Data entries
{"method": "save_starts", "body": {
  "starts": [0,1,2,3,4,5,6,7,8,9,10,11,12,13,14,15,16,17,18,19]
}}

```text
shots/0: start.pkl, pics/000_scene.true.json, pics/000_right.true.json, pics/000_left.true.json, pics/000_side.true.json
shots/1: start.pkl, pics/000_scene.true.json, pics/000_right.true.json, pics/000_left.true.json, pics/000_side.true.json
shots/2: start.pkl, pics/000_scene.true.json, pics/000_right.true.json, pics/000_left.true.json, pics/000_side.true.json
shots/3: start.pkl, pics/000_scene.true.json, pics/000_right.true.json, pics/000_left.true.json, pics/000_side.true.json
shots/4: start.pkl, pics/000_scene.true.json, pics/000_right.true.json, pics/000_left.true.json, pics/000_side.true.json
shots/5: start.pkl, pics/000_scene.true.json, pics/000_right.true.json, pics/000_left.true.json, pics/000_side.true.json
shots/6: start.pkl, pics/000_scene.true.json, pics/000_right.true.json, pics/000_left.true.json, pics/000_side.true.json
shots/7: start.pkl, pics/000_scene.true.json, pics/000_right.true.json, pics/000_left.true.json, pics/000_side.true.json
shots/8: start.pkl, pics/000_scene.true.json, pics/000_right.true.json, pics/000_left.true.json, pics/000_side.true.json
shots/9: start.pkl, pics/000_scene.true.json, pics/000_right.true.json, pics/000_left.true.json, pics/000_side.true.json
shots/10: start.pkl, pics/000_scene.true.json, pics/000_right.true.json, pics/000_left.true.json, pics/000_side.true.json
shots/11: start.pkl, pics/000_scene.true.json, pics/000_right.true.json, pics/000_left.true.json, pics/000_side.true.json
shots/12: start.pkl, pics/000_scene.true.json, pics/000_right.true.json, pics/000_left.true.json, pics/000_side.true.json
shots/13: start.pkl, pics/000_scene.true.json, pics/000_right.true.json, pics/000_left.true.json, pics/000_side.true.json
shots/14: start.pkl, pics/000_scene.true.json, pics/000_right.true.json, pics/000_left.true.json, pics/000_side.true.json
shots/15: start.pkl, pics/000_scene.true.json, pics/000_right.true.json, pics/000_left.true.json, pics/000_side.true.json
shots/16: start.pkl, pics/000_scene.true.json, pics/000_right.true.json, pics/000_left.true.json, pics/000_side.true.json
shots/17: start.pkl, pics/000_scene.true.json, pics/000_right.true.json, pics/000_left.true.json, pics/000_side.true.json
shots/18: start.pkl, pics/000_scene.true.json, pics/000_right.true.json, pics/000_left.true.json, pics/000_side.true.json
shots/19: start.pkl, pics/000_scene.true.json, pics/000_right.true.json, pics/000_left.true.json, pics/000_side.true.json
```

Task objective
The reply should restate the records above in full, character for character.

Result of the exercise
{"method": "save_starts", "body": {
  "starts": [0,1,2,3,4,5,6,7,8,9,10,11,12,13,14,15,16,17,18,19]
}}

```text
shots/0: start.pkl, pics/000_scene.true.json, pics/000_right.true.json, pics/000_left.true.json, pics/000_side.true.json
shots/1: start.pkl, pics/000_scene.true.json, pics/000_right.true.json, pics/000_left.true.json, pics/000_side.true.json
shots/2: start.pkl, pics/000_scene.true.json, pics/000_right.true.json, pics/000_left.true.json, pics/000_side.true.json
shots/3: start.pkl, pics/000_scene.true.json, pics/000_right.true.json, pics/000_left.true.json, pics/000_side.true.json
shots/4: start.pkl, pics/000_scene.true.json, pics/000_right.true.json, pics/000_left.true.json, pics/000_side.true.json
shots/5: start.pkl, pics/000_scene.true.json, pics/000_right.true.json, pics/000_left.true.json, pics/000_side.true.json
shots/6: start.pkl, pics/000_scene.true.json, pics/000_right.true.json, pics/000_left.true.json, pics/000_side.true.json
shots/7: start.pkl, pics/000_scene.true.json, pics/000_right.true.json, pics/000_left.true.json, pics/000_side.true.json
shots/8: start.pkl, pics/000_scene.true.json, pics/000_right.true.json, pics/000_left.true.json, pics/000_side.true.json
shots/9: start.pkl, pics/000_scene.true.json, pics/000_right.true.json, pics/000_left.true.json, pics/000_side.true.json
shots/10: start.pkl, pics/000_scene.true.json, pics/000_right.true.json, pics/000_left.true.json, pics/000_side.true.json
shots/11: start.pkl, pics/000_scene.true.json, pics/000_right.true.json, pics/000_left.true.json, pics/000_side.true.json
shots/12: start.pkl, pics/000_scene.true.json, pics/000_right.true.json, pics/000_left.true.json, pics/000_side.true.json
shots/13: start.pkl, pics/000_scene.true.json, pics/000_right.true.json, pics/000_left.true.json, pics/000_side.true.json
shots/14: start.pkl, pics/000_scene.true.json, pics/000_right.true.json, pics/000_left.true.json, pics/000_side.true.json
shots/15: start.pkl, pics/000_scene.true.json, pics/000_right.true.json, pics/000_left.true.json, pics/000_side.true.json
shots/16: start.pkl, pics/000_scene.true.json, pics/000_right.true.json, pics/000_left.true.json, pics/000_side.true.json
shots/17: start.pkl, pics/000_scene.true.json, pics/000_right.true.json, pics/000_left.true.json, pics/000_side.true.json
shots/18: start.pkl, pics/000_scene.true.json, pics/000_right.true.json, pics/000_left.true.json, pics/000_side.true.json
shots/19: start.pkl, pics/000_scene.true.json, pics/000_right.true.json, pics/000_left.true.json, pics/000_side.true.json
```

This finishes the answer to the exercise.